I've been up in north Wales to visit the Gladstone family home, Hawarden Castle, near Chester, which is still inhabited by his descendants - two of his great-grandsons, Francis Gladstone, and Sir William Gladstone, who is 84 and looks just like the Grand Old Man (as Gladstone was called).
I also dropped in on the Gladstone Residential Library half a mile away, which contains his collection of more than 30,000 books, 22,000 of which Gladstone had read himself - an astonishing feat.
It means he must have read four or five books a week.
I've long been fascinated by Gladstone, and my political ceramics collection contains several Gladstone items, including five or six of the Gladstone plates which used to adorn the homes of thousands of his working class supporters in the late 19th Century.
Many historians would argue it's a tussle between Gladstone and Winston Churchill as to who was our greatest prime minister.
Like Churchill, Gladstone demonstrated extraordinary political resilience and longevity, and little loyalty to his party (or parties).
He was an MP for 62 years, starting as a Tory who was highly sceptical about Parliamentary reform, but unusually for a politician, he grew more radical with age.
He ended his life as the champion of home rule for Ireland, and also wanted votes for women and state pensions.
And 100 years later Gladstone would also be a great hero to the Thatcherites, as an advocate of free trade, a politician who constantly wanted to limit the role of the state and public spending, and who tried (without success) to abolish income tax.
Gladstone enjoyed four separate terms as prime minister, and also spent 13 years as chancellor of the exchequer (sometimes holding both posts at once).
He was responsible for numerous reforms and innovations - the modern budget; Treasury oversight of government finance; legislation regulating Victorian railways; extension of the franchise and the secret ballot; and professionalisation of the civil service and the armed forces.
He also invented the post-card, and library shelves on runners!

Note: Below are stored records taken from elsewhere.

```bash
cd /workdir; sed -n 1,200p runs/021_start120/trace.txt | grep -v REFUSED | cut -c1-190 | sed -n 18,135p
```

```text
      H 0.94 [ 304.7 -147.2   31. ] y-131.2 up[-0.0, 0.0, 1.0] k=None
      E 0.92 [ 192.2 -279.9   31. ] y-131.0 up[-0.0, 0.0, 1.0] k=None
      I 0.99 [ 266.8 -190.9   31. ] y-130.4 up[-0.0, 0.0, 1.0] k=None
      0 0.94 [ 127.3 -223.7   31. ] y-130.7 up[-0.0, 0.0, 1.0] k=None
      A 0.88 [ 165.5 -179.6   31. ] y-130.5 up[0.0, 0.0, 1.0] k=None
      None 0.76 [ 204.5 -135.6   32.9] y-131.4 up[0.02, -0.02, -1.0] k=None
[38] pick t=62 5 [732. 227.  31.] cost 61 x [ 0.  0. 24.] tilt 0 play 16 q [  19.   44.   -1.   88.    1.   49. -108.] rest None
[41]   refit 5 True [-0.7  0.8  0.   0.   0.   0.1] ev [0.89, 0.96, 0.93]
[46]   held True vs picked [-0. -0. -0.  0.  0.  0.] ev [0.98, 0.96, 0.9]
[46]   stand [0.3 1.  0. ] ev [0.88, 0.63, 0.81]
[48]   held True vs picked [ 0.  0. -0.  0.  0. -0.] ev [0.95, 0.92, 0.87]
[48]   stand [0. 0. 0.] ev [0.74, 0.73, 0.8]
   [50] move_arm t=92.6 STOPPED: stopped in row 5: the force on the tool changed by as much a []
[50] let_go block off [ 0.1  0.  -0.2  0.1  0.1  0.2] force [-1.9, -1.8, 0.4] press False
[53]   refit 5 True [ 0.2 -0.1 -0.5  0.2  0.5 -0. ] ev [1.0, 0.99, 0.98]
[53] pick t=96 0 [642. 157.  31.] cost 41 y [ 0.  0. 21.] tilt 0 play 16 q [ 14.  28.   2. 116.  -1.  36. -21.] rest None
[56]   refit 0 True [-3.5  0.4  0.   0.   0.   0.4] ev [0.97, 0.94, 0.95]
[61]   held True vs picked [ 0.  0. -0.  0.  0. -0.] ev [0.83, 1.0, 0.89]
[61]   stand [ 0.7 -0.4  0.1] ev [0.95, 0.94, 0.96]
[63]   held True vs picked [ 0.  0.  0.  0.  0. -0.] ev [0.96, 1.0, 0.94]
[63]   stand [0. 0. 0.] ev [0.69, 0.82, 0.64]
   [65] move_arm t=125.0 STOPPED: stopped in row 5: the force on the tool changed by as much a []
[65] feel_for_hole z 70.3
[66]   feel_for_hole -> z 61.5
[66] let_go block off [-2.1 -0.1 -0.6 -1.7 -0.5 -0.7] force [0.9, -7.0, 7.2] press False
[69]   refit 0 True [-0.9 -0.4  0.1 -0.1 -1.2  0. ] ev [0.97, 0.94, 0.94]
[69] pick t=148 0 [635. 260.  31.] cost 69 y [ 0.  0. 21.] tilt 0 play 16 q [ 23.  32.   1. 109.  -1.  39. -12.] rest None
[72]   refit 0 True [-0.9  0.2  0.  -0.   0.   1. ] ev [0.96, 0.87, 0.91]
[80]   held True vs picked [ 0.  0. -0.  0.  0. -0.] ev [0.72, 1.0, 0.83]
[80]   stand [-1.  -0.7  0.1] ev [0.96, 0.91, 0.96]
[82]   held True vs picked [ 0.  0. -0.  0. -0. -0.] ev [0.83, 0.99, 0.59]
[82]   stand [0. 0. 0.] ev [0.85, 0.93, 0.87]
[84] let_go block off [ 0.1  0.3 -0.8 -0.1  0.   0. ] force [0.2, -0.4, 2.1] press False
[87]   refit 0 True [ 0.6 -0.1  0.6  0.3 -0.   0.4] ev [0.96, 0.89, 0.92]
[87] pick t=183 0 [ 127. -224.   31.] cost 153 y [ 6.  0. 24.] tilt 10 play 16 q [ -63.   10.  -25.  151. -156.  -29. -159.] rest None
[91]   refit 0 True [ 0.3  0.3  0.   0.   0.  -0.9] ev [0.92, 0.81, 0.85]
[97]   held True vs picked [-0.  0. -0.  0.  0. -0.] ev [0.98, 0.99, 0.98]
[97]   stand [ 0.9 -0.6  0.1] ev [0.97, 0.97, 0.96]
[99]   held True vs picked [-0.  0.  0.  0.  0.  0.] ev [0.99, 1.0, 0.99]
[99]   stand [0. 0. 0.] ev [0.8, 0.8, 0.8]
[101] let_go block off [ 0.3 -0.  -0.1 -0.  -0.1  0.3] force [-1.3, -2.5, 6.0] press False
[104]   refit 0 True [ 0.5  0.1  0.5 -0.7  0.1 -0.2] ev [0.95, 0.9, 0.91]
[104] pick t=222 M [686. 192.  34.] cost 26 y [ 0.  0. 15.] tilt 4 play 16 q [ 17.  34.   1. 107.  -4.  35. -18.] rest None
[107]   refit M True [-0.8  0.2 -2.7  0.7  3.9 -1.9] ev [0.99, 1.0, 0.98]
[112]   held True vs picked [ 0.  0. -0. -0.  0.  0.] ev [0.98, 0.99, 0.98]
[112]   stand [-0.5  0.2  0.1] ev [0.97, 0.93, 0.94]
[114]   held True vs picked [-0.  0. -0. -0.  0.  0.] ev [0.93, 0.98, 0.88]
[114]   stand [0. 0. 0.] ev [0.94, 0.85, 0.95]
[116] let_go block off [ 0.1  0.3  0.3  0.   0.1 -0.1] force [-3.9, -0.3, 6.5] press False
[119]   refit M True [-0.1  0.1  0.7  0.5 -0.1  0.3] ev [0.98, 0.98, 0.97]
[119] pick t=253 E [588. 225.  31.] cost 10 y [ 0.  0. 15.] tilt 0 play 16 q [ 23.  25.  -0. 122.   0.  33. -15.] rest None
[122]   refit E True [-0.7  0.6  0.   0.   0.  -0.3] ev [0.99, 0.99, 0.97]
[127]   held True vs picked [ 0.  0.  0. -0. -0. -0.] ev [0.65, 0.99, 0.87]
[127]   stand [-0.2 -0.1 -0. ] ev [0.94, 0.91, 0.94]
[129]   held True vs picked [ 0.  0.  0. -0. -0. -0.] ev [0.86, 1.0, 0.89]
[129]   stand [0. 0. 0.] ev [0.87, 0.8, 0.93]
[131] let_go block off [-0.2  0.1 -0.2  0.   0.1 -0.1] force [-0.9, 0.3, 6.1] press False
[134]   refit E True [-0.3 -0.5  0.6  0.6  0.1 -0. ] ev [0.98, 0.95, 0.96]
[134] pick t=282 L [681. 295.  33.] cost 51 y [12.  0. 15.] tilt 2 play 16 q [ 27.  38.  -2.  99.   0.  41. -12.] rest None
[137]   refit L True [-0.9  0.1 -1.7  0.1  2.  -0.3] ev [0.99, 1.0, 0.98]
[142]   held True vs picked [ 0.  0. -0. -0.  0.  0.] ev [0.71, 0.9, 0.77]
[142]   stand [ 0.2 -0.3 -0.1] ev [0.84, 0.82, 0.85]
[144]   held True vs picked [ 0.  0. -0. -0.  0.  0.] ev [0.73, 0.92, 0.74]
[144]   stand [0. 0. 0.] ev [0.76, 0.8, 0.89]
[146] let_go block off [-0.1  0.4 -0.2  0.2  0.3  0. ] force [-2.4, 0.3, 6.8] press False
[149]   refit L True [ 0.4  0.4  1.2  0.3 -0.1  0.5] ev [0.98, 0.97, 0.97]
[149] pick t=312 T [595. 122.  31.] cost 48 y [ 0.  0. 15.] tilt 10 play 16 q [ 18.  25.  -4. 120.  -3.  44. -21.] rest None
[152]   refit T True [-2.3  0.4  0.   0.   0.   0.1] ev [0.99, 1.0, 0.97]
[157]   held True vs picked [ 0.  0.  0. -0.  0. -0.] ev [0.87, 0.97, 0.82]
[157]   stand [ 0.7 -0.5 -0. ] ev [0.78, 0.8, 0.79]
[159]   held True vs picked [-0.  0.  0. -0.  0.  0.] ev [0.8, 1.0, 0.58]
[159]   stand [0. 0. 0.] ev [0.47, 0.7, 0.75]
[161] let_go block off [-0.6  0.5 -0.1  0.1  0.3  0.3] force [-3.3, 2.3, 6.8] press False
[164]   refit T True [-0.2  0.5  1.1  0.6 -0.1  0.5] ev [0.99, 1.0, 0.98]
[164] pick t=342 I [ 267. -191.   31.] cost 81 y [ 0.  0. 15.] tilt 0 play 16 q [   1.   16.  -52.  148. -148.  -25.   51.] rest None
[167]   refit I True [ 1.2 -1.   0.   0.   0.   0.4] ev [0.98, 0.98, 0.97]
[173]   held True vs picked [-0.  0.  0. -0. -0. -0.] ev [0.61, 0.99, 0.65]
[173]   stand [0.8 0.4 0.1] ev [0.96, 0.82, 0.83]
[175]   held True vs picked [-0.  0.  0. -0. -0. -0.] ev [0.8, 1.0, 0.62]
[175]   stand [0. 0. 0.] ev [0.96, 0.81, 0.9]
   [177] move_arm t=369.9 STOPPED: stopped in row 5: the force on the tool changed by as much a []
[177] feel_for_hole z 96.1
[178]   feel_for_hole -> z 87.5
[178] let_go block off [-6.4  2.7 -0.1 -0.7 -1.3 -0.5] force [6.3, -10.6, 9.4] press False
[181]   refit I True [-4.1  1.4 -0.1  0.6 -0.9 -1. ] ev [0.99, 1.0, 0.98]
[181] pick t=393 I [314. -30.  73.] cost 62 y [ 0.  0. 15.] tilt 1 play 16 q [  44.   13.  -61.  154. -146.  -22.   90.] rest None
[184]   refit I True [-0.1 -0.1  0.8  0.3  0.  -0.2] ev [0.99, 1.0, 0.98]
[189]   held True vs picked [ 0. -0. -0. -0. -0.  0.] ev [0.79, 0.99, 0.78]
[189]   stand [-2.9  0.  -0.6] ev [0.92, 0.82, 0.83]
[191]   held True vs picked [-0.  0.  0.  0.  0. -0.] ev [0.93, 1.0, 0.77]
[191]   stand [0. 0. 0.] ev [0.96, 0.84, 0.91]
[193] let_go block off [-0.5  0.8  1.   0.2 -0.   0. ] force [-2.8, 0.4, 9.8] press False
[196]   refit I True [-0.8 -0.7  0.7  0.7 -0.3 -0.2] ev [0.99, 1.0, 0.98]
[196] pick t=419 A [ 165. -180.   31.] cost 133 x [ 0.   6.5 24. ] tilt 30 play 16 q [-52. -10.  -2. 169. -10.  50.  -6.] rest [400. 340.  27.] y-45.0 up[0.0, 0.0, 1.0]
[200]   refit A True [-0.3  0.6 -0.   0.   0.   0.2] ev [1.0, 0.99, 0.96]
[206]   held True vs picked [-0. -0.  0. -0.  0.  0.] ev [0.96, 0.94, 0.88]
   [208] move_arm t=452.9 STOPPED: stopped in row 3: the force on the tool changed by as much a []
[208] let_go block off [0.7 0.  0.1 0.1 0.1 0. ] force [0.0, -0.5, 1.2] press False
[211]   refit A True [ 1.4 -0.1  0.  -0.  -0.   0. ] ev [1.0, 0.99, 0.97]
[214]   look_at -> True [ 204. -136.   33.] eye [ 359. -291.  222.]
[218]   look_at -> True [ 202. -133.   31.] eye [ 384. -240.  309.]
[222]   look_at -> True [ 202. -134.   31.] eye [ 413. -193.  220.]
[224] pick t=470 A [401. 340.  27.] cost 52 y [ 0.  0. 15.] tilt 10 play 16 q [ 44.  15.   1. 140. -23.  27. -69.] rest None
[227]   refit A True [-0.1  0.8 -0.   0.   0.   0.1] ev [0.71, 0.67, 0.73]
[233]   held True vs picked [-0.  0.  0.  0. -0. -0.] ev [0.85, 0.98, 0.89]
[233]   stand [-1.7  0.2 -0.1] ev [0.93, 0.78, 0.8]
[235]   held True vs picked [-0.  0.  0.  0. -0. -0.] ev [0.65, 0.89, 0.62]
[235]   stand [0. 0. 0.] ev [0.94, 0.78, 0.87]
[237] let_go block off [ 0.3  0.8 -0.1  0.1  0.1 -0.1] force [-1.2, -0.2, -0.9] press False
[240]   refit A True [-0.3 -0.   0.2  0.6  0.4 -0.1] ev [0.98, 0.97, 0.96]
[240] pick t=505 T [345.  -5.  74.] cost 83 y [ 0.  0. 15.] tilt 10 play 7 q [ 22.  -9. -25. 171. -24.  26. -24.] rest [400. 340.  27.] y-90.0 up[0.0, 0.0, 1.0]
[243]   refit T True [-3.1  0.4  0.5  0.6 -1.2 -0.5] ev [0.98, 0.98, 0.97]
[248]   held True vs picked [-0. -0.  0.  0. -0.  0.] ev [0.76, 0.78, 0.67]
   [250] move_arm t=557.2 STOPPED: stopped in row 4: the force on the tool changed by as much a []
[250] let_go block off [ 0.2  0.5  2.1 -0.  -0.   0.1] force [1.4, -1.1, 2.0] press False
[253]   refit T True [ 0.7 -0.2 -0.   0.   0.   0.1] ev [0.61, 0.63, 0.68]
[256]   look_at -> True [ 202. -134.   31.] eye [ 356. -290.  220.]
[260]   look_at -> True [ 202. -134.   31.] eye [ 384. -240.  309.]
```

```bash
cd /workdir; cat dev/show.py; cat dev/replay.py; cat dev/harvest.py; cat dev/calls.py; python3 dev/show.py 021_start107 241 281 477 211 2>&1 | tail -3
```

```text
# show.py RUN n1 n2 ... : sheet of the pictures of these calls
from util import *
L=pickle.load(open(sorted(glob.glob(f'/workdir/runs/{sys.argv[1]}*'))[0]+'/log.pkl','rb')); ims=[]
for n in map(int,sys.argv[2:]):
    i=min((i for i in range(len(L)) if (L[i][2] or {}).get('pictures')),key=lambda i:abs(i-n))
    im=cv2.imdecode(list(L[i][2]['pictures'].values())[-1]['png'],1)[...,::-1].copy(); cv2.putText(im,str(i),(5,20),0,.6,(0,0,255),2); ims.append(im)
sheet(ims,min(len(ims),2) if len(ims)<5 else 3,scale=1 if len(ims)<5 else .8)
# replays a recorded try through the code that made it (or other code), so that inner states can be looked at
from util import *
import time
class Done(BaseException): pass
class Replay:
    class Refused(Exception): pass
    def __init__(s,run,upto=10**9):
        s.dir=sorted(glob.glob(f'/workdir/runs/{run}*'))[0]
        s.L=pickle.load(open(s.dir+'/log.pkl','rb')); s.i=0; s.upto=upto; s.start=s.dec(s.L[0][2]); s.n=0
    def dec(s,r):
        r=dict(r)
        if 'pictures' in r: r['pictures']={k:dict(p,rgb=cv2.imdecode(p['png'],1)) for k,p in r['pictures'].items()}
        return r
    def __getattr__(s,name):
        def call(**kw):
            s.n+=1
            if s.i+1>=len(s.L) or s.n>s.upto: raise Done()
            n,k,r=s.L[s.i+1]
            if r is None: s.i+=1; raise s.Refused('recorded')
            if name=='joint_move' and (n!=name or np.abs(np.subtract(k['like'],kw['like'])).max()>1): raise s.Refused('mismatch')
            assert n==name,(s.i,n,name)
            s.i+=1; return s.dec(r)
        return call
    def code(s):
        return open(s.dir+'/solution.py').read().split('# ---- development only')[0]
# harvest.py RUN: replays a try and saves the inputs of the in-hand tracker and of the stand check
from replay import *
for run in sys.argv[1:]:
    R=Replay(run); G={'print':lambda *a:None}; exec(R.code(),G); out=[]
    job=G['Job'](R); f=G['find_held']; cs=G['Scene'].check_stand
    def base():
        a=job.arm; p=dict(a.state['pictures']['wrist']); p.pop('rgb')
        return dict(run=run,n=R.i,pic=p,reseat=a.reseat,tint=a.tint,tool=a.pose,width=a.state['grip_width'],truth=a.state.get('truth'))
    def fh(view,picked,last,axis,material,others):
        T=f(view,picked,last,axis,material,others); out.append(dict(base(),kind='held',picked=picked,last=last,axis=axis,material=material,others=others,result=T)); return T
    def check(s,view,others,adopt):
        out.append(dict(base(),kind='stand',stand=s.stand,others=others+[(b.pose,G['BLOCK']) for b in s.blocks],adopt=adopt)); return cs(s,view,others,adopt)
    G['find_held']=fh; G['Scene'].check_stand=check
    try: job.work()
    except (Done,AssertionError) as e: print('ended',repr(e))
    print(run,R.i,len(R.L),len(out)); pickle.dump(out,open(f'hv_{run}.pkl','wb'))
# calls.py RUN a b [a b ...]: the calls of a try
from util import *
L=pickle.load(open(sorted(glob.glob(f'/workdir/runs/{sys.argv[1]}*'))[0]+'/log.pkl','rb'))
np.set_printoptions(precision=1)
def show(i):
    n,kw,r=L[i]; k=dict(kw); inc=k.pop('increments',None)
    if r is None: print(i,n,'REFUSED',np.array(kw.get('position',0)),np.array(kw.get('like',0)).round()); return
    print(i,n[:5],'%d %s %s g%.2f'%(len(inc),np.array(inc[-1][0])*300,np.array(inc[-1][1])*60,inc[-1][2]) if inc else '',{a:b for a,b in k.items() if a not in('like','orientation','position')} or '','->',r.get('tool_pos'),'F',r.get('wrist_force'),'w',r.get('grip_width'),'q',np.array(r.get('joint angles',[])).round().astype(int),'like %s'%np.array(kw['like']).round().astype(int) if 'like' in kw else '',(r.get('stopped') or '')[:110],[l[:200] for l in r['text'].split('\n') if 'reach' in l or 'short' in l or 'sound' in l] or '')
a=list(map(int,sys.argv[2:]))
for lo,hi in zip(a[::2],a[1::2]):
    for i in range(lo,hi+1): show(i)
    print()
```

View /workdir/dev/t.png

And yet Gladstone was a bit of an odd-ball, an obsessive and eccentric who probably wouldn't survive in modern politics.
He famously walked the streets of London late at night helping prostitutes. He kept fit by felling trees with an axe, or by taking extremely long walks - 33 miles in one day, for instance, whilst in his 60s.
He spent hours reading theological texts and tracts, and Latin and Greek in the original. And he was driven to account in his diaries for every hour that God had given him.
My programme ends with a three-way discussion involving (Lord) David Steel, who led the Liberal Party 100 years after Gladstone; the Conservative Shadow Cabinet member David Willetts, who regards himself as more of a Disraeli fan than a Gladstonian; and the Transport Secretary, (Lord) Andrew Adonis, who is a bit of an obsessive himself.
Adonis not only seems to know every fact there is to know about Gladstone, he even boasts a portrait of the former Liberal PM in his ministerial office - in preference to any of this country's six Labour prime ministers!